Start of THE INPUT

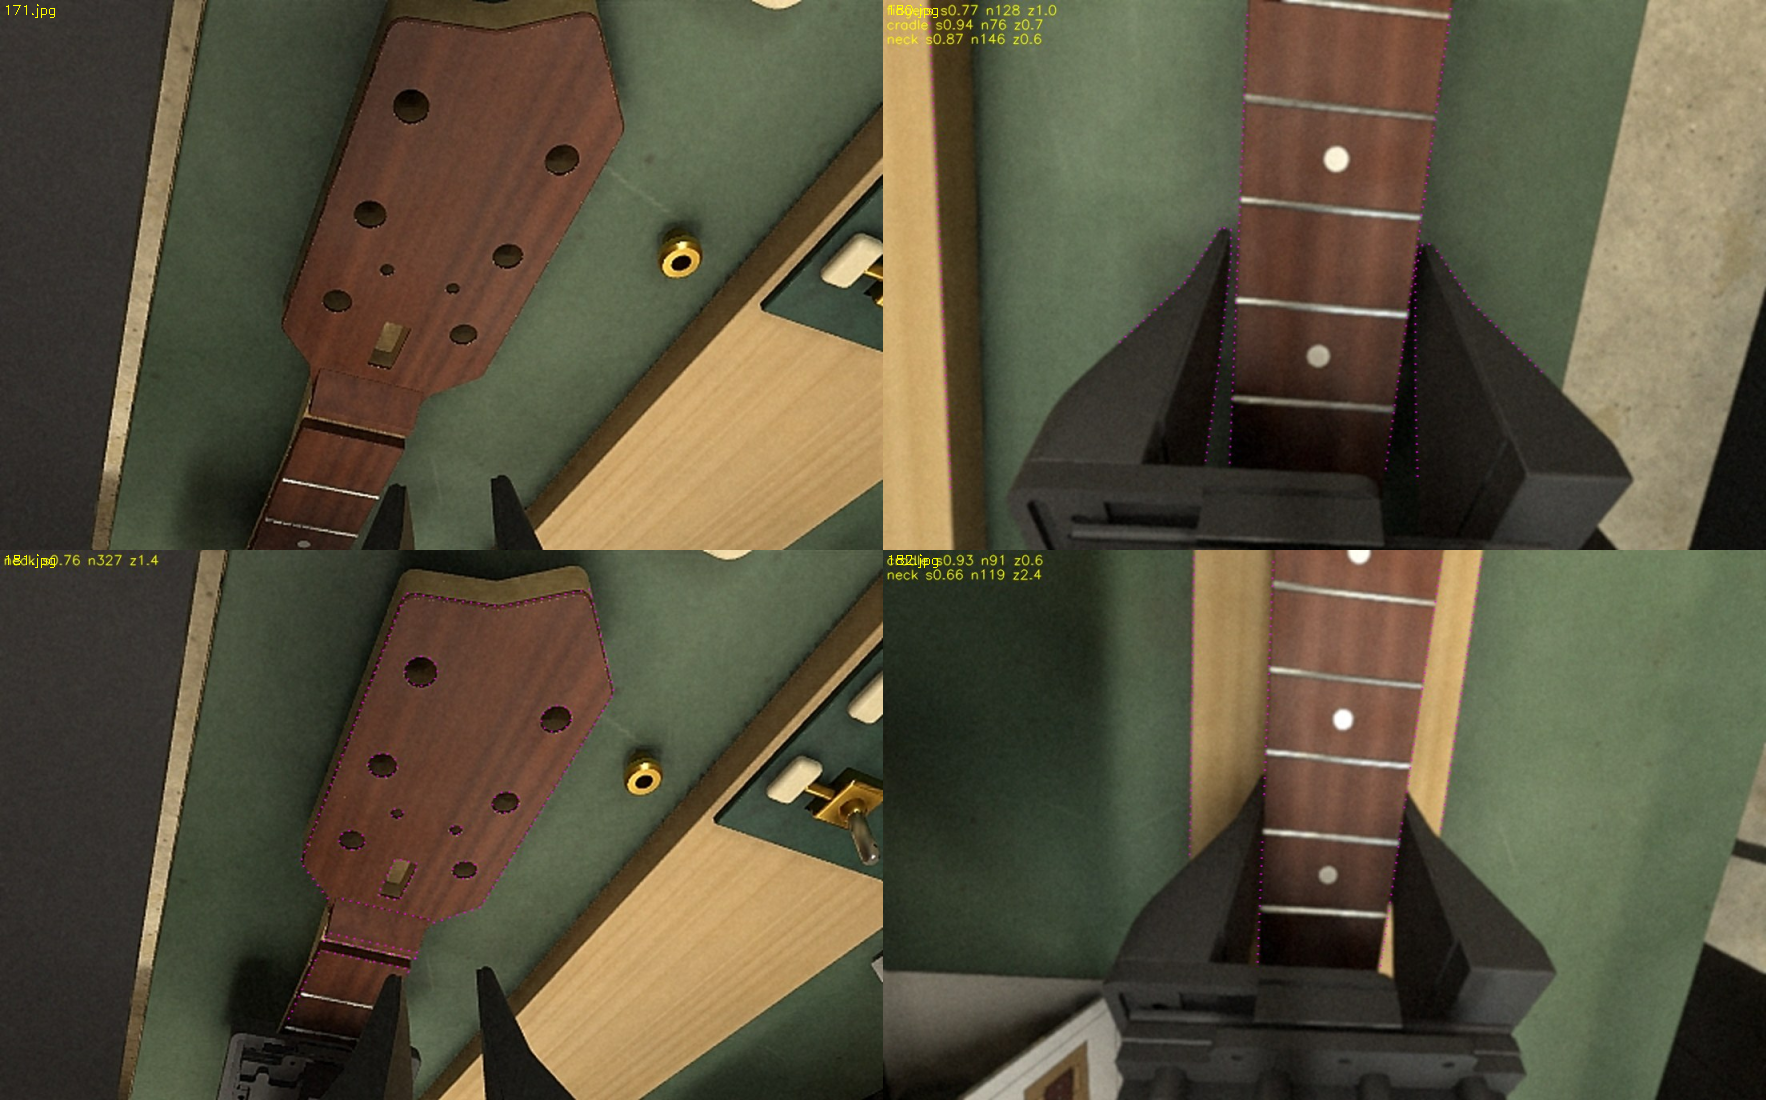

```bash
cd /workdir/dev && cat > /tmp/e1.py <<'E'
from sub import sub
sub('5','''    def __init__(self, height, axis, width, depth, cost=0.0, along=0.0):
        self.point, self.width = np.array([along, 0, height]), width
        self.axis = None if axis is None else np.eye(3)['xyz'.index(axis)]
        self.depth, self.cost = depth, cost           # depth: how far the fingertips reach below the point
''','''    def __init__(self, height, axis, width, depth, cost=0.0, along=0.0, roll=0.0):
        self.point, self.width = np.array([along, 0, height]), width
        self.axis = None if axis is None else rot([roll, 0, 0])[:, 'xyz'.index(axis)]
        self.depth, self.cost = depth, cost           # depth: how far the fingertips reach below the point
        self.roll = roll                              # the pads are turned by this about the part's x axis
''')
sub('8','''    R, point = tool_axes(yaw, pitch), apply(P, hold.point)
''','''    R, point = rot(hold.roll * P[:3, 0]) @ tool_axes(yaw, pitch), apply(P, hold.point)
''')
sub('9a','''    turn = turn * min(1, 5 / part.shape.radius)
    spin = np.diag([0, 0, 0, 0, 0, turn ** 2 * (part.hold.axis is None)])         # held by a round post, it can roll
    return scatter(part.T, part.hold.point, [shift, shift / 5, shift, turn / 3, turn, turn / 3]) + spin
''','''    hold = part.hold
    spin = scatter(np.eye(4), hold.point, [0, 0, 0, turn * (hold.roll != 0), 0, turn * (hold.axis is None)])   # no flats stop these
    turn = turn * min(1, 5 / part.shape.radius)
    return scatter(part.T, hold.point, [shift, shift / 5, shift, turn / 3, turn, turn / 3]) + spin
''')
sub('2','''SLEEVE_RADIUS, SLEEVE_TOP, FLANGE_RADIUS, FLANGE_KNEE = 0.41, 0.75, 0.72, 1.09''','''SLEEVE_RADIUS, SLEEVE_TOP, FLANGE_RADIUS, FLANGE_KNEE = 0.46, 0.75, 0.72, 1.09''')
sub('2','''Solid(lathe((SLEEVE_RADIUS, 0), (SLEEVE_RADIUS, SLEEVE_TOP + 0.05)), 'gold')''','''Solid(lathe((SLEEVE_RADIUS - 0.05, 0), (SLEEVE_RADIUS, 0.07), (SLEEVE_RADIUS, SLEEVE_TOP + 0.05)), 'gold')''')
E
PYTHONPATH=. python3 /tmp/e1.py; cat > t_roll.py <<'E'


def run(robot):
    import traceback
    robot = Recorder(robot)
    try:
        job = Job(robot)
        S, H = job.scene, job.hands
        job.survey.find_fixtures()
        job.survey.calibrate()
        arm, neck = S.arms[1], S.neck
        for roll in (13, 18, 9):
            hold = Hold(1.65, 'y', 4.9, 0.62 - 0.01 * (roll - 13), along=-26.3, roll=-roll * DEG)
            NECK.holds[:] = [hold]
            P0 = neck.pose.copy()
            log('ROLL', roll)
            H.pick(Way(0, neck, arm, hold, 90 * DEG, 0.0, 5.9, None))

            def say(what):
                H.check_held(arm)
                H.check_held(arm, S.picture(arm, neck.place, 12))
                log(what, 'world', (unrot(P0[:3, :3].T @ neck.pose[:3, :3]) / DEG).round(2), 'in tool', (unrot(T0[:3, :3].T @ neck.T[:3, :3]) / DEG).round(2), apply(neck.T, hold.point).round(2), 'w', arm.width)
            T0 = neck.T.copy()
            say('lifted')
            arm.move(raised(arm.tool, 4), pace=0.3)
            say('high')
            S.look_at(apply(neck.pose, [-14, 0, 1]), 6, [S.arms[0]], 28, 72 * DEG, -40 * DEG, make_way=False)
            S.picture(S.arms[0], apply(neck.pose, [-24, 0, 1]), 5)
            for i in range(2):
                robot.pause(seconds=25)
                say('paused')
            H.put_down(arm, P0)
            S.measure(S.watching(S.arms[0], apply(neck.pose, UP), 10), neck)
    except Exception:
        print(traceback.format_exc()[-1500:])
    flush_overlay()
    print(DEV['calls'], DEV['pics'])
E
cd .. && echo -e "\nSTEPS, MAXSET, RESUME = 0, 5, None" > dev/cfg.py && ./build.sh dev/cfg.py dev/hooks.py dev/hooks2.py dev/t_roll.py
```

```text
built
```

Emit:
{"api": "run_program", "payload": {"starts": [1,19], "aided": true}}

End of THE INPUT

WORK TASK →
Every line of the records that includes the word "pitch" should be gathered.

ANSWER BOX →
sub('8','''    R, point = tool_axes(yaw, pitch), apply(P, hold.point)
''','''    R, point = rot(hold.roll * P[:3, 0]) @ tool_axes(yaw, pitch), apply(P, hold.point)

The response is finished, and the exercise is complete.